Binary to Decimal Converter

Convert between binary, decimal, hexadecimal, and octal number systems.

Result

Binary

Decimal

Hexadecimal

Octal

How It Works

Enter a number in any base (binary, decimal, hex, or octal) and see it instantly converted to all other bases with step-by-step working.

**Binary to Decimal Converter — Master Number Base Conversion**

Computers speak in binary (base 2). Humans prefer decimal (base 10). Hexadecimal (base 16) bridges the two for programmers.
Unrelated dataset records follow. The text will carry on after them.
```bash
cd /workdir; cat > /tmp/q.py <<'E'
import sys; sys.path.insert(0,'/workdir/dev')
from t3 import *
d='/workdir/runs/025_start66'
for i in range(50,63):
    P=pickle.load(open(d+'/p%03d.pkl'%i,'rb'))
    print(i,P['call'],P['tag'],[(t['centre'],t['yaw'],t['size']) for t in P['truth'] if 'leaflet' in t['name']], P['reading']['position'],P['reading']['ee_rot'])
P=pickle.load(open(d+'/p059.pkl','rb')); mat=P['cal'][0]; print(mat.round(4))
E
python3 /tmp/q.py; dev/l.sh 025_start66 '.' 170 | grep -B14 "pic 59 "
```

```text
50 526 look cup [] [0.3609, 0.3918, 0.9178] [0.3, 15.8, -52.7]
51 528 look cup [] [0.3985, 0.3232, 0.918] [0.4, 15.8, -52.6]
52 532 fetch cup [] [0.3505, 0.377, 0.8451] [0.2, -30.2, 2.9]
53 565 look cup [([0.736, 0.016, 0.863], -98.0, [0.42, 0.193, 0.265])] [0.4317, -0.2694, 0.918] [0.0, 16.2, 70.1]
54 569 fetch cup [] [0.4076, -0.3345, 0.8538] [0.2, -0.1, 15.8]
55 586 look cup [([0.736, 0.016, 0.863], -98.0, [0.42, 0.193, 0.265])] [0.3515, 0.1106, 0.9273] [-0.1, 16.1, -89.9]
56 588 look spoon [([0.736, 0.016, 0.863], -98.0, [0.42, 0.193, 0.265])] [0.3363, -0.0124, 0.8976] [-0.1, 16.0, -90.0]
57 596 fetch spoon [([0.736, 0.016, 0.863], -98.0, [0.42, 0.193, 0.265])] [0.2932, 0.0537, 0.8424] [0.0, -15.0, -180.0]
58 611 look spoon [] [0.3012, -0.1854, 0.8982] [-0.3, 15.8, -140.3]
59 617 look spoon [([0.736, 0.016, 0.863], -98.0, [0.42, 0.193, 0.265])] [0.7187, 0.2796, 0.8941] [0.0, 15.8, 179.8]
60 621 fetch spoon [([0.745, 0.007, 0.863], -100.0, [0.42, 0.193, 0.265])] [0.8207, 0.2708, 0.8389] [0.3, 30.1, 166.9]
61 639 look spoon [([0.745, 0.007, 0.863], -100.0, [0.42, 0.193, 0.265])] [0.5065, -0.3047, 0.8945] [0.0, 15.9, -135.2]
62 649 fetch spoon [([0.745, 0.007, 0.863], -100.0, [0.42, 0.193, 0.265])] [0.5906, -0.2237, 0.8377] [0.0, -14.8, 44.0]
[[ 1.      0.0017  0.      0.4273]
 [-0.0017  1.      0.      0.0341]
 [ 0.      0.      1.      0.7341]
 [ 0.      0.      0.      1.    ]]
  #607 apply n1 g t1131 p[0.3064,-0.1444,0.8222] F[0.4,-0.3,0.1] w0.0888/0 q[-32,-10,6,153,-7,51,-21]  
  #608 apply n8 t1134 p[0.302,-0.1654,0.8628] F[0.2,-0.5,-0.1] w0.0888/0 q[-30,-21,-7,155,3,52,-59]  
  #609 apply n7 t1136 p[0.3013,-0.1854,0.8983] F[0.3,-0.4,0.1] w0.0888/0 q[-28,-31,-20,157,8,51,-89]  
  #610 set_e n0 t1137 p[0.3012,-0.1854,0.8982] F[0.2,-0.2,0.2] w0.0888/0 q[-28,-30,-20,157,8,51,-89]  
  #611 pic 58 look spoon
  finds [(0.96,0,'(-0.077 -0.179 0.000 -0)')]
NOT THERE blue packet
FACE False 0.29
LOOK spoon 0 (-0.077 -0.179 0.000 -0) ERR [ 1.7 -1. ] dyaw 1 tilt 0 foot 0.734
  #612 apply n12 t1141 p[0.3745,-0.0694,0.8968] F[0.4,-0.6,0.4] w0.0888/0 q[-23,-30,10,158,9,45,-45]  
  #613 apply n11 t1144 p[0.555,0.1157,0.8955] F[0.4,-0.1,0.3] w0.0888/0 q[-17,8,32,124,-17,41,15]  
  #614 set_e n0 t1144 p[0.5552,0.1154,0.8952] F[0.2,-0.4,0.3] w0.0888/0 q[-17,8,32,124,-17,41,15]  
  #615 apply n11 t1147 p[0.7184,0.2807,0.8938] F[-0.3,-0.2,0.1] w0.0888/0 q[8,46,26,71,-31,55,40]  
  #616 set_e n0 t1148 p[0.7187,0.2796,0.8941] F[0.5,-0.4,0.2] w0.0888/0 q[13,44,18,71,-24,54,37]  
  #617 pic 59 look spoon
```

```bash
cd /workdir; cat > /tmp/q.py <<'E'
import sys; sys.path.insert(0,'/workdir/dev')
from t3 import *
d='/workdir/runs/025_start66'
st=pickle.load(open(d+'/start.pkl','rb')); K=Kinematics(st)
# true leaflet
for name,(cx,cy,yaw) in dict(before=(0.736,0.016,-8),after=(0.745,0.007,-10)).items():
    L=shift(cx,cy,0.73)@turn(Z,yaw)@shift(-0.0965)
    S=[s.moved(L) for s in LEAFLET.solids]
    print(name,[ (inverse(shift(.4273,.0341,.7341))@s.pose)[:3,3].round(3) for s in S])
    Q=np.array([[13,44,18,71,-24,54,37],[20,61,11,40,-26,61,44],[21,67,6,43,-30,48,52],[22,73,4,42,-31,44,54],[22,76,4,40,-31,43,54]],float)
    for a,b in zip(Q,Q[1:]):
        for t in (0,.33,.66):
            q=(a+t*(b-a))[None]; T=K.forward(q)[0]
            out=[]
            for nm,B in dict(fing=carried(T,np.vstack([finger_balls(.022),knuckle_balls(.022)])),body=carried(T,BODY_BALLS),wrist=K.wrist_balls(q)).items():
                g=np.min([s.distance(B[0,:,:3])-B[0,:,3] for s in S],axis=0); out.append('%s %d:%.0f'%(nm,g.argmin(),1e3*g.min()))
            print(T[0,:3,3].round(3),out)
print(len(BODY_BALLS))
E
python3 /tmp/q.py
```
Our multi-base converter handles all four common number systems with full step-by-step workings.

**The Four Number Bases**

**Binary (Base 2)**
Digits: 0, 1
Used by: Computer hardware, digital logic, low-level programming

**Octal (Base 8)**
Digits: 0–7
Used by: Unix file permissions (chmod 755), some legacy systems

**Decimal (Base 10)**
Digits: 0–9
Used by: Everyday human counting

**Hexadecimal (Base 16)**
Digits: 0–9, A–F (A=10, B=11, C=12, D=13, E=14, F=15)
Used by: Colour codes (#FF5733), memory addresses, debugging

**Conversion Method: Binary to Decimal**

Each binary digit represents a power of 2, from right to left:

1011₂ = 1×2³ + 0×2² + 1×2¹ + 1×2⁰
= 8 + 0 + 2 + 1 = 11₁₀

**Conversion Method: Decimal to Binary**

Repeated division by 2:
11 ÷ 2 = 5 remainder 1
5 ÷ 2 = 2 remainder 1
2 ÷ 2 = 1 remainder 0
1 ÷ 2 = 0 remainder 1
Read remainders from bottom to top: 1011

**Hex and RGB Colours**

The hex colour #FF5733 means:
- FF = 255 (red), 57 = 87 (green), 33 = 51 (blue)
This is RGB(255, 87, 51) — an orange-red colour.

**Binary in Computing**

- 1 bit = one binary digit (0 or 1)
- 8 bits = 1 byte (values 0–255)
- 16 bits = 1 word (0–65,535)
- 32 bits = 0–4,294,967,295
- 64 bits = modern computing standard

Frequently Asked Questions

Multiply each binary digit by 2 raised to its position power (right to left, starting at 0), then sum all results. Example: 1011 = 1×8 + 0×4 + 1×2 + 1×1 = 11.
Hex is used for colour codes in web design (#RRGGBB), memory addresses in debugging, IPv6 addresses, and representing binary data more compactly (1 hex digit = 4 bits).
11111111₂ = 255₁₀ = FF₁₆. This is why colours in RGB go from 0 to 255 — they're stored as 8-bit numbers.
755 in octal = 111 101 101 in binary = rwxr-xr-x. Each set of 3 bits represents read, write, execute permissions for owner, group, and others.
Two's complement is the standard method computers use to represent negative binary numbers. Flip all bits and add 1. Example: -5 in 8-bit = flip(00000101) + 1 = 11111010 + 1 = 11111011.